Many other drug companies have been sued for allegedly promoting the benefits of opioids and downplaying the risks. Purdue has faced the largest amount of litigation, however — thousands of lawsuits, including nearly every single U.S. state and more than 1,200 cities, counties and municipalities — because of OxyContin’s early dominance in the market. Hundreds of these lawsuits also explicitly named the Sacklers, the owners of Purdue Pharma, claiming that the family members were personally responsible for overseeing the misleading marketing of prescription painkillers and profiting immensely — to the tune of as much as $13 billion.
While Purdue Pharma pleaded guilty to federal criminal charges twice, in 2007 and in 2020, the family behind the drug company has neither apologized nor acknowledged any wrongdoing, claiming it was unaware of the misconduct of its company’s executives. Sealed depositions obtained by ProPublica, however, include testimony from one family member who said he had approved of Purdue Pharma executives’ plan to let doctors inaccurately believe that OxyContin was less potent than morphine in order to boost sales.
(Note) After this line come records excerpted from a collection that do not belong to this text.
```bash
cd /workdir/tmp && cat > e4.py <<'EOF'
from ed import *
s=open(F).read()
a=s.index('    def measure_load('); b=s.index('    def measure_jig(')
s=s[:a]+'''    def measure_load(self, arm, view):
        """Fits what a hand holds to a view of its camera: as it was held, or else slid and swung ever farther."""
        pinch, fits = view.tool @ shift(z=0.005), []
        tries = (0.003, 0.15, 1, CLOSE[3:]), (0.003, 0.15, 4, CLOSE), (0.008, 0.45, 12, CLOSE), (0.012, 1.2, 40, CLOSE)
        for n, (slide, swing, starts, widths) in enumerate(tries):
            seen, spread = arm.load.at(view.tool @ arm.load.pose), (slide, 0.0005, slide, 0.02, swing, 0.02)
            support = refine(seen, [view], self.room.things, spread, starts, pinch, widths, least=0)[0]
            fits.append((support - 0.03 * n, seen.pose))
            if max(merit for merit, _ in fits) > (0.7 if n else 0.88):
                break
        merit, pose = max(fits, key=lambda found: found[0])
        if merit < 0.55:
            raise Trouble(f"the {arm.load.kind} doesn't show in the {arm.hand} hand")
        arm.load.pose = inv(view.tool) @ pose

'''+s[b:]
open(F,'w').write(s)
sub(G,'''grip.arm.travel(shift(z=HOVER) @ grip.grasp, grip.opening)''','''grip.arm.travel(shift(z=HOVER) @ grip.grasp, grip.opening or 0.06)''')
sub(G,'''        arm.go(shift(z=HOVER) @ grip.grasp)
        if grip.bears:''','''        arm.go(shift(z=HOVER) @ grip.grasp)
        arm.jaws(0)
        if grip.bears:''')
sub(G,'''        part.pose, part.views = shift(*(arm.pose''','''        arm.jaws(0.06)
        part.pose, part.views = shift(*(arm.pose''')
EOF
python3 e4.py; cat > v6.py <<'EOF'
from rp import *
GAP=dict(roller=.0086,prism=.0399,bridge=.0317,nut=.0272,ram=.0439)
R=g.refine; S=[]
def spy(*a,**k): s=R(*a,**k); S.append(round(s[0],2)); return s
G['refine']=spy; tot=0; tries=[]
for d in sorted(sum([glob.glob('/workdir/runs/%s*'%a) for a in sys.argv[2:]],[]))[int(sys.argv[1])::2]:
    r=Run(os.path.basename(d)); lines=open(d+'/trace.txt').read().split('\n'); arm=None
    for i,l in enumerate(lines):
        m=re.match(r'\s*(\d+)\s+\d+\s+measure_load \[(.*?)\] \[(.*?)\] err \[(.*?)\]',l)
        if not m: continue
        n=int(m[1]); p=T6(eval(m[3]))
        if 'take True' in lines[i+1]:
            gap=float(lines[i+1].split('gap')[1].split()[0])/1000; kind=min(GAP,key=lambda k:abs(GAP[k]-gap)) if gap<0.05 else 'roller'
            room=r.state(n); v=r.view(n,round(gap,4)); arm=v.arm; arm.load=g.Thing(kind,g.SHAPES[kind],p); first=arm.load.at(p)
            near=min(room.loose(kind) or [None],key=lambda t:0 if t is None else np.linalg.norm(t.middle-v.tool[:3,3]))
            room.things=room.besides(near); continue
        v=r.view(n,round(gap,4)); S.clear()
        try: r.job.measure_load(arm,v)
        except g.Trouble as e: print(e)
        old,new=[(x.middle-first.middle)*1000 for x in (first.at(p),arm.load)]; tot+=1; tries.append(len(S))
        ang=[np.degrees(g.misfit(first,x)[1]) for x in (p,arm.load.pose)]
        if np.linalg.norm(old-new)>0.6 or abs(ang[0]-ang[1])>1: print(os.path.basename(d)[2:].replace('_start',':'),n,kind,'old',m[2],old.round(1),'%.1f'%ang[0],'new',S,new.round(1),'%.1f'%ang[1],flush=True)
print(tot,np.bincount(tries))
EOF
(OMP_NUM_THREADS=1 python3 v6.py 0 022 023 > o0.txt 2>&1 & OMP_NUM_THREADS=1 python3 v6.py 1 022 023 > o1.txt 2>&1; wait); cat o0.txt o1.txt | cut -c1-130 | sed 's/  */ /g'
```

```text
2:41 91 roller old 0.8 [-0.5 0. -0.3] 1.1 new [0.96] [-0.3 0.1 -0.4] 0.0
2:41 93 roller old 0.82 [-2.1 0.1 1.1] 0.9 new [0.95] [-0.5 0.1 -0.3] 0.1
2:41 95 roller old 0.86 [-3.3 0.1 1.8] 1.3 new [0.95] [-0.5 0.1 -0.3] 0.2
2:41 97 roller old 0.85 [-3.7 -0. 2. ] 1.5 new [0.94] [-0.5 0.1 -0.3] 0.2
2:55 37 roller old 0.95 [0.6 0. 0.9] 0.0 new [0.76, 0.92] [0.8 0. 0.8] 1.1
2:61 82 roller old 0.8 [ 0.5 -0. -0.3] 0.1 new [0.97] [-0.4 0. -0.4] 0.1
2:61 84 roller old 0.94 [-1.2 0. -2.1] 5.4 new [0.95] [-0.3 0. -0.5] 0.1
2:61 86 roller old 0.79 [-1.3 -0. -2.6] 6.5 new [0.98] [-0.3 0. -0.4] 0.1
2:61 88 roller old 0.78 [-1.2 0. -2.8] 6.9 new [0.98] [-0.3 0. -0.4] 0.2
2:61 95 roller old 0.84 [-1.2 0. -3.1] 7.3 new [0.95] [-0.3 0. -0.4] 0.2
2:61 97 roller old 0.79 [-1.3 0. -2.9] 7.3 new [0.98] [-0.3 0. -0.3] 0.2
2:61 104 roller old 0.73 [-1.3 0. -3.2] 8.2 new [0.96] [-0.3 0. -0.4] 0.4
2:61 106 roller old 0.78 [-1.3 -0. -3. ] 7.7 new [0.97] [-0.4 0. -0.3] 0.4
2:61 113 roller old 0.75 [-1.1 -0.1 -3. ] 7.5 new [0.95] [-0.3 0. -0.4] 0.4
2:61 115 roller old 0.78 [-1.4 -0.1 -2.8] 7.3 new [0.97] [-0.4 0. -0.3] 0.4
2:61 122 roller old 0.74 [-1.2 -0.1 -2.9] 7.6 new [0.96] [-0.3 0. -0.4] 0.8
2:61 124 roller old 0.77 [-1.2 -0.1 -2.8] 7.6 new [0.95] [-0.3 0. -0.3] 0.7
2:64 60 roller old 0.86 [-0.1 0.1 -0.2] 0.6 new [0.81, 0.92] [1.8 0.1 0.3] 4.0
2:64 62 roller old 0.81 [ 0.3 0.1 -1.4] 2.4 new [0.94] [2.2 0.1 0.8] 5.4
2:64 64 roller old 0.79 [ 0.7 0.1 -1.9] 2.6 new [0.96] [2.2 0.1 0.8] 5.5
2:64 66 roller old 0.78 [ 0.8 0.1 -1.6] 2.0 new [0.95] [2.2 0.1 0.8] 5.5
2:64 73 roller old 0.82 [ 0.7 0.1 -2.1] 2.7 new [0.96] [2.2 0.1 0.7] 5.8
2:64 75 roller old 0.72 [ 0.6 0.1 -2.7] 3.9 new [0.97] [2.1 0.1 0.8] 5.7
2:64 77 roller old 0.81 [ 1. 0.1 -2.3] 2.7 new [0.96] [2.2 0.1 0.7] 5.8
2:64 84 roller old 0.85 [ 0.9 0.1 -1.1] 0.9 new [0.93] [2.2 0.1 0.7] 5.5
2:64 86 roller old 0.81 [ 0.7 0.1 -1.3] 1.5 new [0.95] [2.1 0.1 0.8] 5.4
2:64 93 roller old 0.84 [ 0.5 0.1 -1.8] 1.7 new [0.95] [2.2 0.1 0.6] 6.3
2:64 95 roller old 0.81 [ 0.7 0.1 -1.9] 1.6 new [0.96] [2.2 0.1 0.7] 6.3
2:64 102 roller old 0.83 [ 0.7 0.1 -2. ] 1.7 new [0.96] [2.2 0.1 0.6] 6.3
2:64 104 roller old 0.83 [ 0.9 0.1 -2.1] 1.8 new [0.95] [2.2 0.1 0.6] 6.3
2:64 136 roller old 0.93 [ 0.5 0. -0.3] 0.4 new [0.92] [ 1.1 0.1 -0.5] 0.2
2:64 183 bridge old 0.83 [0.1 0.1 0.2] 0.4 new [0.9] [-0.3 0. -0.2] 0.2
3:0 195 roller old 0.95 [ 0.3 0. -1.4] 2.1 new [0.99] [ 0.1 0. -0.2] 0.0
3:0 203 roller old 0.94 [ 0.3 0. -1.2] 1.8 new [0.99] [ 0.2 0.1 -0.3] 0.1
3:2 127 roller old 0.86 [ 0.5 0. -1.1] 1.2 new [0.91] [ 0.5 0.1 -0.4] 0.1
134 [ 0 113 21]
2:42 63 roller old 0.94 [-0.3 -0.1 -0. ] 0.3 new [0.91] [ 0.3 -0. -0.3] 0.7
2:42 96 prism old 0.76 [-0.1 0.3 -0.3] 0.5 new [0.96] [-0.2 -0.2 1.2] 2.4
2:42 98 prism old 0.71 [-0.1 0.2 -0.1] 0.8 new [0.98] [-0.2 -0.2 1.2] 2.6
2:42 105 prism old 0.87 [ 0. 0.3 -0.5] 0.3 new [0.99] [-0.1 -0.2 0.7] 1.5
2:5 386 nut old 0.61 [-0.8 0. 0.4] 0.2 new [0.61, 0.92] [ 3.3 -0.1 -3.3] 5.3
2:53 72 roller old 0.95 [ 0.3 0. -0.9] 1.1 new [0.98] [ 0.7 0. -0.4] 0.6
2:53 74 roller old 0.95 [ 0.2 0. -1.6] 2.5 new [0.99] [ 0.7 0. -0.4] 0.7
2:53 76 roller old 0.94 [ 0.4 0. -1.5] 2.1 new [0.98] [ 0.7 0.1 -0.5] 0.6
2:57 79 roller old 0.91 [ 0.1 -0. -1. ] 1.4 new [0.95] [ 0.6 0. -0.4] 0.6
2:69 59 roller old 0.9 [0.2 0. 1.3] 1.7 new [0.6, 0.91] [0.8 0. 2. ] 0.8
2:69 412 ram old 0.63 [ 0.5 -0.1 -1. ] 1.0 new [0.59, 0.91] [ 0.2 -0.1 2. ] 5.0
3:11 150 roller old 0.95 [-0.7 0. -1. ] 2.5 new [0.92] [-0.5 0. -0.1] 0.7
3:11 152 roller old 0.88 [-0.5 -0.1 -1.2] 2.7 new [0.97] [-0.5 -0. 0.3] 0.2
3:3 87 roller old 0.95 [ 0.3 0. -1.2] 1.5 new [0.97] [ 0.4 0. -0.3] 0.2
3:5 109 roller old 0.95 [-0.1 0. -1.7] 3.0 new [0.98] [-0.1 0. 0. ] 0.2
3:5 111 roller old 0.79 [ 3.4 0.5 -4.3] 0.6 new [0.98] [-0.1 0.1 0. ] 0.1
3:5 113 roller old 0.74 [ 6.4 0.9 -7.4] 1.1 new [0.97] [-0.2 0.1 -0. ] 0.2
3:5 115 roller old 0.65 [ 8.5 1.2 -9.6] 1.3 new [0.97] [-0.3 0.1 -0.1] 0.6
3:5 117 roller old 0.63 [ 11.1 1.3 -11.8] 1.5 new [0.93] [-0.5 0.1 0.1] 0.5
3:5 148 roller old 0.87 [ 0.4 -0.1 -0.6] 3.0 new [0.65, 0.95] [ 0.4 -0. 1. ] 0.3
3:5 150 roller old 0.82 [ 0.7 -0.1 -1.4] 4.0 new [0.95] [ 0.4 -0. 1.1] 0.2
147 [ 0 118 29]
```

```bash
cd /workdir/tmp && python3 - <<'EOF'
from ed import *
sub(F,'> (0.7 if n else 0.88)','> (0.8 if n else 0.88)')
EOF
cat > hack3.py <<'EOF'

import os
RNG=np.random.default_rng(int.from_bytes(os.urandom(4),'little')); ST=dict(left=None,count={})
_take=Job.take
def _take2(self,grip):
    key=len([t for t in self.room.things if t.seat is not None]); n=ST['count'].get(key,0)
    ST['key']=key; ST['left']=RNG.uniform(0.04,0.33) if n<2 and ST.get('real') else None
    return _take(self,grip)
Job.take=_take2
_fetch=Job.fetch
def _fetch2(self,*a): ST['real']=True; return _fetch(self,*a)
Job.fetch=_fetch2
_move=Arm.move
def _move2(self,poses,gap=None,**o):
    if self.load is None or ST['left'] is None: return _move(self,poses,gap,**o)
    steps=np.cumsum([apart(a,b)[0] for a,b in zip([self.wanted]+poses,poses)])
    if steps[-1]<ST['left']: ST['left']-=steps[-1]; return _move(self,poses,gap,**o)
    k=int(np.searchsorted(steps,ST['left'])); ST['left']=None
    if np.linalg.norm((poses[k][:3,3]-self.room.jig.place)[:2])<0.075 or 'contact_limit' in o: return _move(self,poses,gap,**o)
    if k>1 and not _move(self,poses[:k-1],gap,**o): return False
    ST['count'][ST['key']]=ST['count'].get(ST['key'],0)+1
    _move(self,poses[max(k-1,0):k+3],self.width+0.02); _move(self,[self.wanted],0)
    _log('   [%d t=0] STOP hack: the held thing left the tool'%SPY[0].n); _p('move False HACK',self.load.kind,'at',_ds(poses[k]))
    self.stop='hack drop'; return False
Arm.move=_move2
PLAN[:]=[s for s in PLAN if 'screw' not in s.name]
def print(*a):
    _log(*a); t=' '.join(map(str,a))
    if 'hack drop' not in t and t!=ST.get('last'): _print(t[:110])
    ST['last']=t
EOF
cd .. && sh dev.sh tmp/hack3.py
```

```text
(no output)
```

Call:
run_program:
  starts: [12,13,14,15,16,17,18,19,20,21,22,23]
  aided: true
This month’s documentary, “All the Beauty and the Bloodshed,” examines what accountability should look like for one of the wealthiest families in the U.S. It chronicles the life and work of photographer Nan Goldin, who used her status in the art world to call on prestigious art museums, many of whom have received millions of dollars in philanthropic donations from the Sacklers, to stop taking the family’s money and remove the Sackler name from their halls. The film follows Goldin, who survived her own near fatal overdose, as she stages protests at the same institutions that have supported her living as an artist.
“All the Beauty and the Bloodshed” is available to stream on Max and DirectTV Stream with a subscription and on Kanopy for some library card holders. It’s also available to buy or rent on Vudu, Apple TV and Prime Video.